The Strategic Impact of a Configuration-First PAS Model

Adopting a configuration-first model has a profound strategic impact that extends across the C-suite, transforming how an insurer operates and competes.

For Chief Operating Officers (COOs) and Chief Product Officers (CPOs), configurability directly accelerates time to market, continuous product improvement, and more accurate rule management. It streamlines the entire value chain, from underwriting and Risk Analysis to claims management and Claims Processing, reducing operational friction and shortening change cycles. This agility is crucial for delivering exceptional customer experiences that build loyalty.

For Chief Information Officers (CIOs) and enterprise architects, configurability minimizes the accumulation of custom code, which in turn simplifies upgrades, improves system stability, and lowers total cost of ownership. It provides a controlled, auditable, and future-proof framework to support business-driven change.

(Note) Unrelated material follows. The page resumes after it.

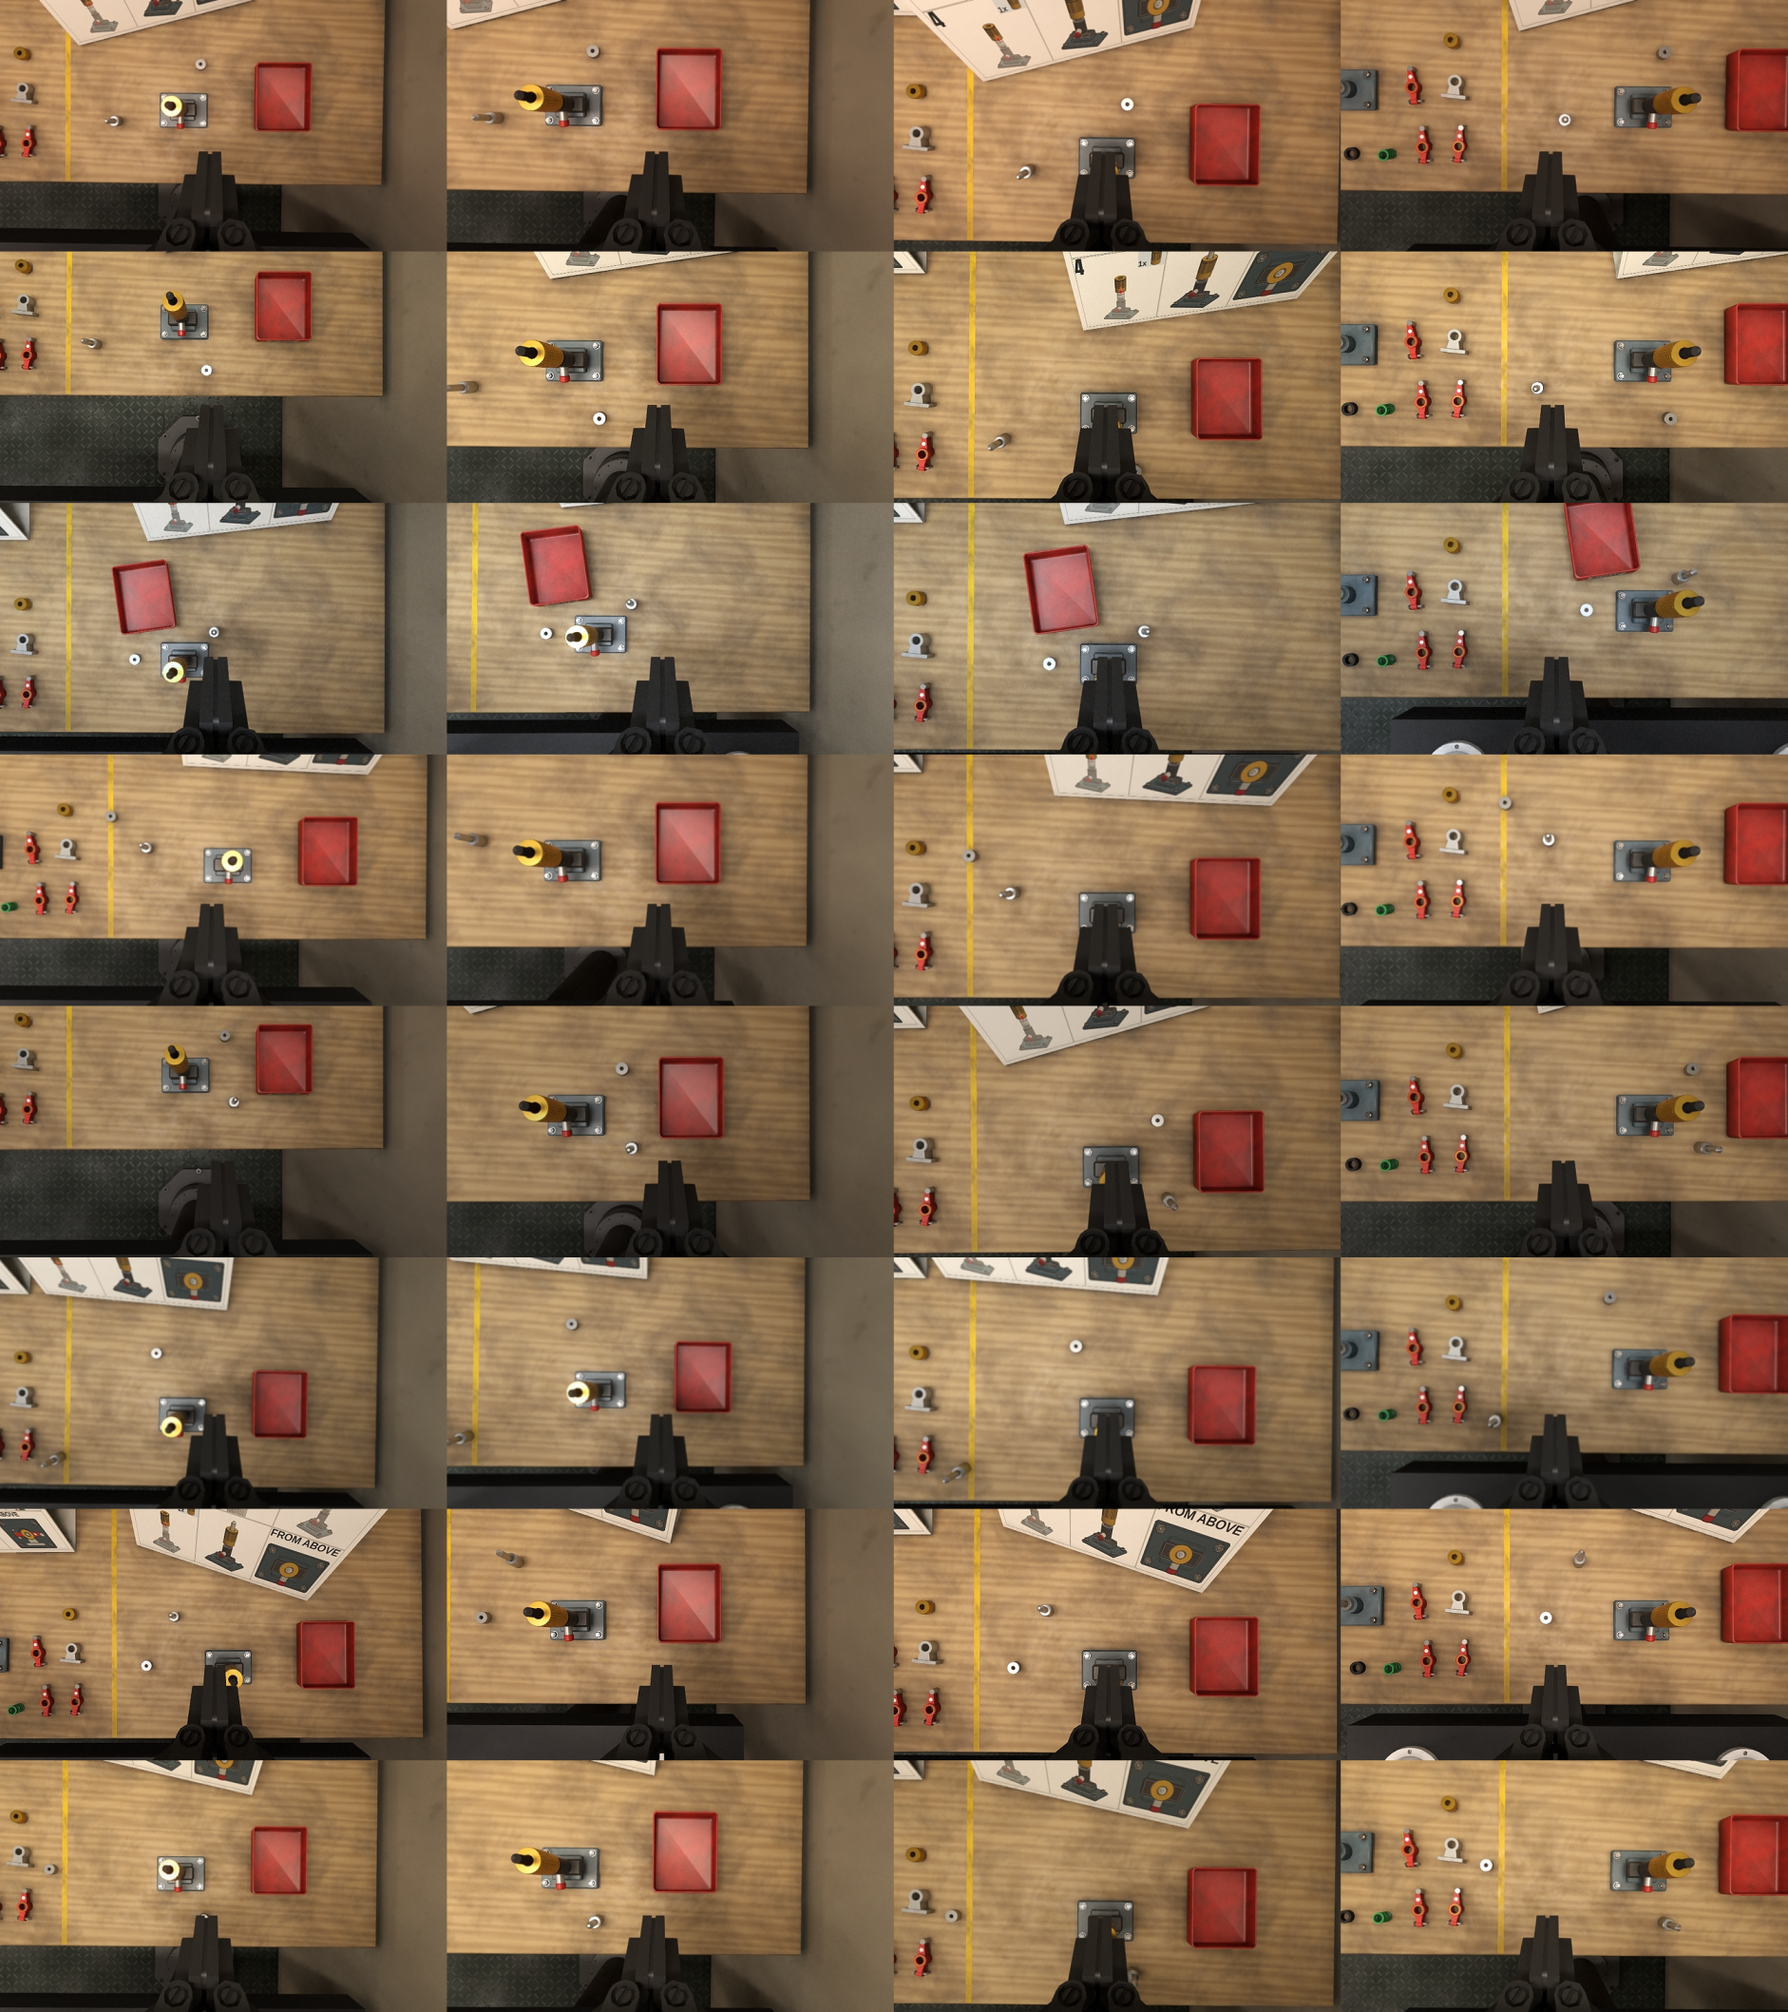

When change becomes faster, safer, and easier to manage, insurers can move away from a model of occasional, disruptive upgrades to one of continuous evolution. This capability allows them to respond to market or regulatory needs with full confidence in every update.
 

The Future of PAS Configuration

The evolution of PAS configuration is set to accelerate with the integration of emerging technologies. While no-code / low-code workflows have already accelerated configuration, the next frontier is intelligent assistance powered by generative AI. This technology can take a high-level product definition and translate it into a working configuration far more quickly than manual processes.

One example of this direction is an AI Copilot concept, where large language models assist with the initial setup of insurance products and processes. An AI solution could interpret a product specification document and generate a baseline configuration for rules, workflows, and data models. Human configurators would then review, refine, and validate this output.

In this model, people remain entirely in control while AI handles the routine and repetitive work. This synergy has the potential to shorten configuration cycles significantly, further  democratise product creation, and make PAS setup more intuitive for both business and IT teams. As machine learning and IoT technologies become more prevalent, a configurable core will be essential to integrate the data and insights they generate.
 

Conclusion

Configurability is no longer an optional feature; it has become the fundamental operating model for modern Policy Administration Systems. It is the synthesis of speed, control, and self-sufficiency, enabling insurers to evolve their business continuously rather than in slow, high-risk increments. By breaking free from the constraints of hard-coded Legacy Systems, insurers can innovate faster, respond to regulations with agility, and deliver the personalized experiences that today's customers demand.

Artificial intelligence and other advanced technologies are starting to help with the configuration process.  This will accelerate the shift toward more flexible, smart, and business-focused platforms. Insurers that embrace a configuration-first strategy today are not just solving current challenges; they are building a resilient and agile foundation to thrive in the uncertain and opportunity-rich future of insurance.